ナースのかわいらしいフリルつきワンピース


憧れのドクターのために選んである。


白衣ナースよりは魅力的であった。


「もう学園には…」


内科外来の甘い診察室


ハンサムなドクター


かわいらしいナース


テレビドラマのごとく


ナース憧れのドクター


ハッと気がついたら


ナースなどとても手の届かない


世界で活躍する医師の卵


医学権威のある研究者であった。


ナースはだんだんと悲しい気持ち打ち沈む。


キャンパスをめぐりキャフェテリアに案内をする。


「こちらの大学はこんなカフェしかなくて」


豪勢な学園のラウンジと比較にならない。


「外来診察室のナースさんと会えなくなるくらいに忙しくなってしまって」


申し訳ない。


医科大学生は研究所にいないと実験データが集積されてしまう。


「1日で山のように膨大に集まってしまいますから。休めなくて」


やがてナースの前に軽食とドリンクが置かれる。


「この2~3日は特に。
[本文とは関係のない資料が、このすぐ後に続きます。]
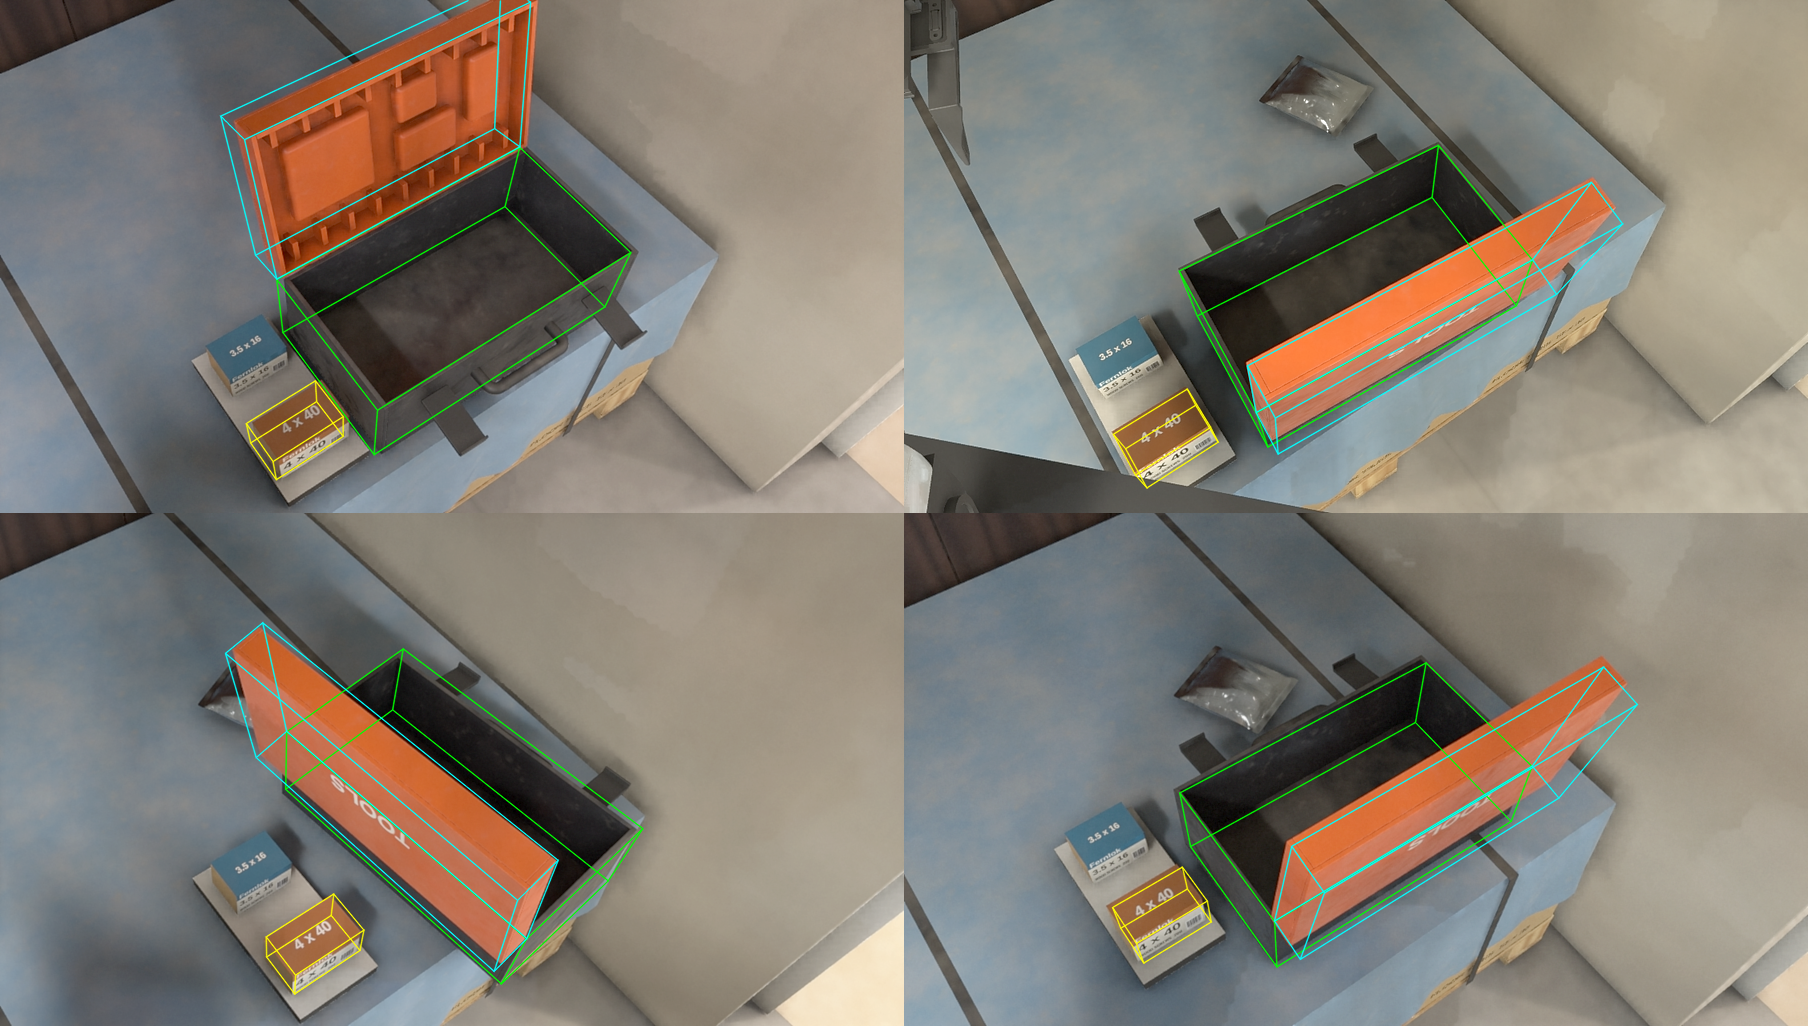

寝ても覚めても」


研究所には缶詰め状態でろくに睡眠も食事も…


チラッとナースは顔色を覗いてみる。


穏やかな顔つきは顔つきでもあるが


「先生っそれはいけませんわっ」


気のせいか目の下あたり隈ができているように思えた。


内科担当の経験から胃腸あたりに障害かなっとは思う。


「睡眠不足ですか」


研究室でも教授や准(助)教授ならば秘書や医学助手がつき細かいデータ管理を手伝ってはくれる。


「いかんせん(大学院生は)学生の身分ですから」


秘書をつけるなんて夢にも思わず。


「たいへんですわね」


せめて身の回りの"世話人"ぐらいついていたら


「食事や着替えの用意ぐらい気楽にしたいね」


ぽつりぽつり


不平を不満を


ナースにぶちまける。


医院のお手伝いさんもいらっしゃるがいつもいつも大学に来てくれるわけではない。


ナースとしては憧れの医科大学院生の話しを聞き学園に戻る。


人事課はなるほどっ!


手を叩いて喜んだ。


「国立大から医師派遣はダメという通達があったんだ。君が出掛ける前にね」


学園とのコネクションを保ちたい本部や人事課は思案に苦しんでいた。


「君っ!内科外来勤務は外れてくれたまえ」


大学に問い合わせてあげる。


「研究室の私設秘書兼ナースで国立大へ派遣してあげよう」

白衣のナースの憧れは医科大学院生である。


「附属病院内科外来診察室は甘いムードだわ」


年輩のナースにからかわれるほど日増しに恋心は増してしまう。


研究が忙しく外来診察には当分来られないと知るナース。


「(診察室で逢えなくても)先生のそばにいたいなあ」

切ないほどの乙女心は身分の違う医師に届くであろうか。